Obvious answer is Dmax, but I wanted your opinions on the others. Focus should be on reliability, parts cost, and a modest nod to NVH

- 7.3L won't fit. Too tall.
- Cummins obviously won't fit unless I want 10" of heads sticking through the hood and want the radiator zip-tied to the front bumper.

- 6.0L: once you fix the oil cooler/EGR cooler issues, is it a reliable machine?
- 6.4L: too complex? Easy to delete the stuff I don't need?
- 6.7L: should it even be considered?

Any others you can think of?

Yukon6.2
08-27-2011, 08:35
Why not stick with the 6.5?
Get a new p400 and a new mechanical pump.Add a better turbo and a few mods to up the power a tad,
Simple proven power and mileage,no computers,trans probley the same size as original.
Parts are cheep,work on it yourself,
thats my opinon
Thomas

Curtis Mittong
08-27-2011, 09:05
Yukon, the 6.5L is still in my thoughts.
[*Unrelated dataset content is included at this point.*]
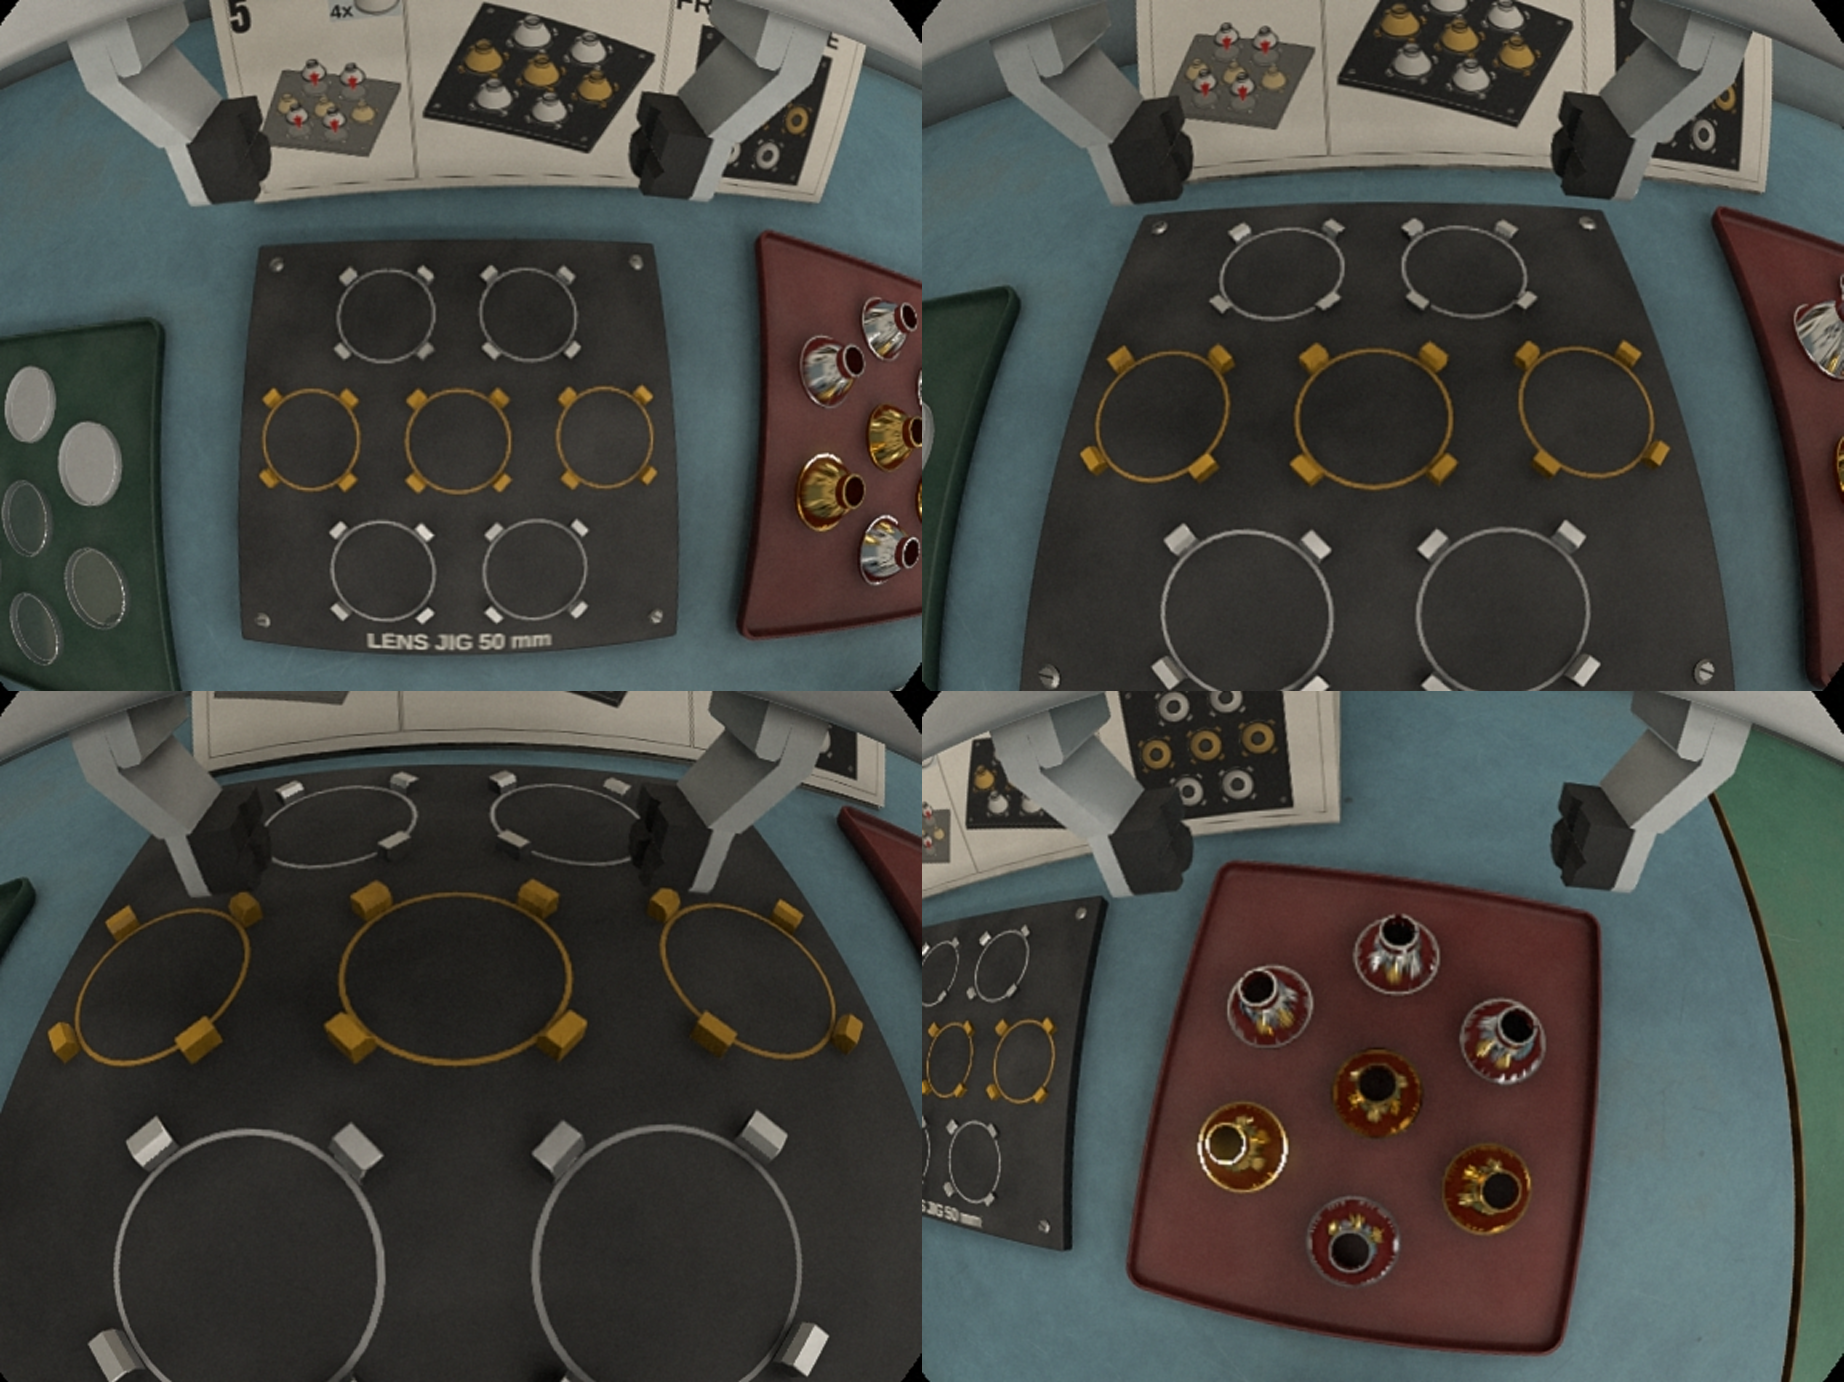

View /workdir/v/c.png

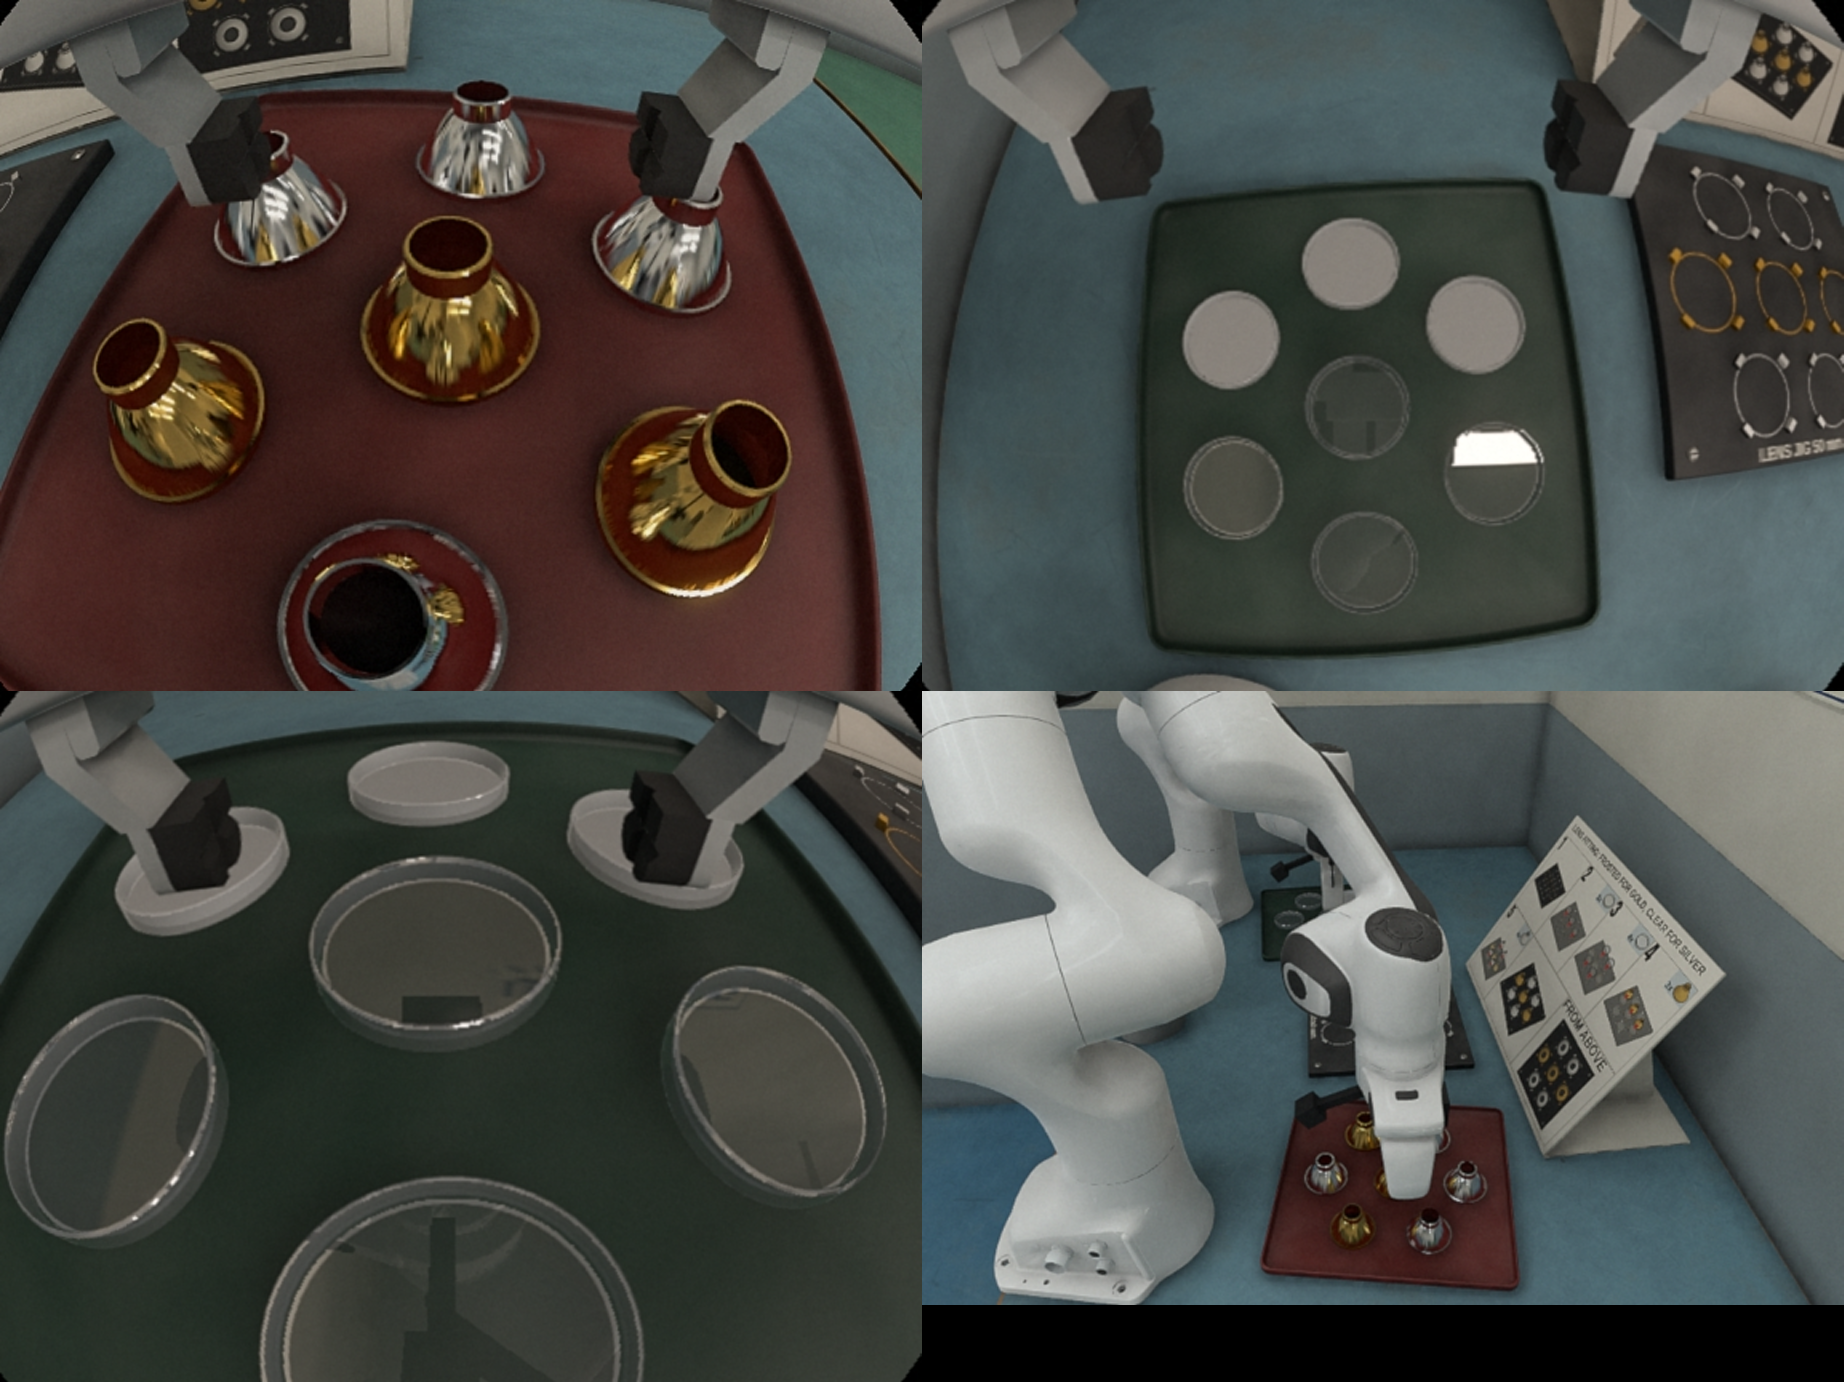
My main concern is that a stock Dmax just makes so much more power/torque that I might have more $$ and less oomph in a modded 6.5L than I would a stock Dmax. Plus, I've yet to meet a 6.5L that didn't belch black smoke trying to make power.

DmaxMaverick
08-27-2011, 09:55
True. It's hard to make power with a MFI without significant smoke. Of course, there will some guy who comes in and says he makes 1,000 HP and it doesn't smoke one bit. Take it for what it is. You have a general idea of what you want, and you are the one who has to drive and maintain it, long after you stuff everything under the hood.

I suggest a Duramax from a van. It will have less power than an out-of-box truck powertrain, but it will have more than most all 6.5's (250, but that's not permanent), won't smoke (less than 400 HP), and is already coupled to a 4L85E tranny (will fit where Allisons won't). If you are already OK with all the electronics required, the van combo will not need an additional communication interface (such as adapting a truck PCM to a non-Allison tranny). Custom programming will give you the power, smoke level, and tranny performance you need/want with the least headache.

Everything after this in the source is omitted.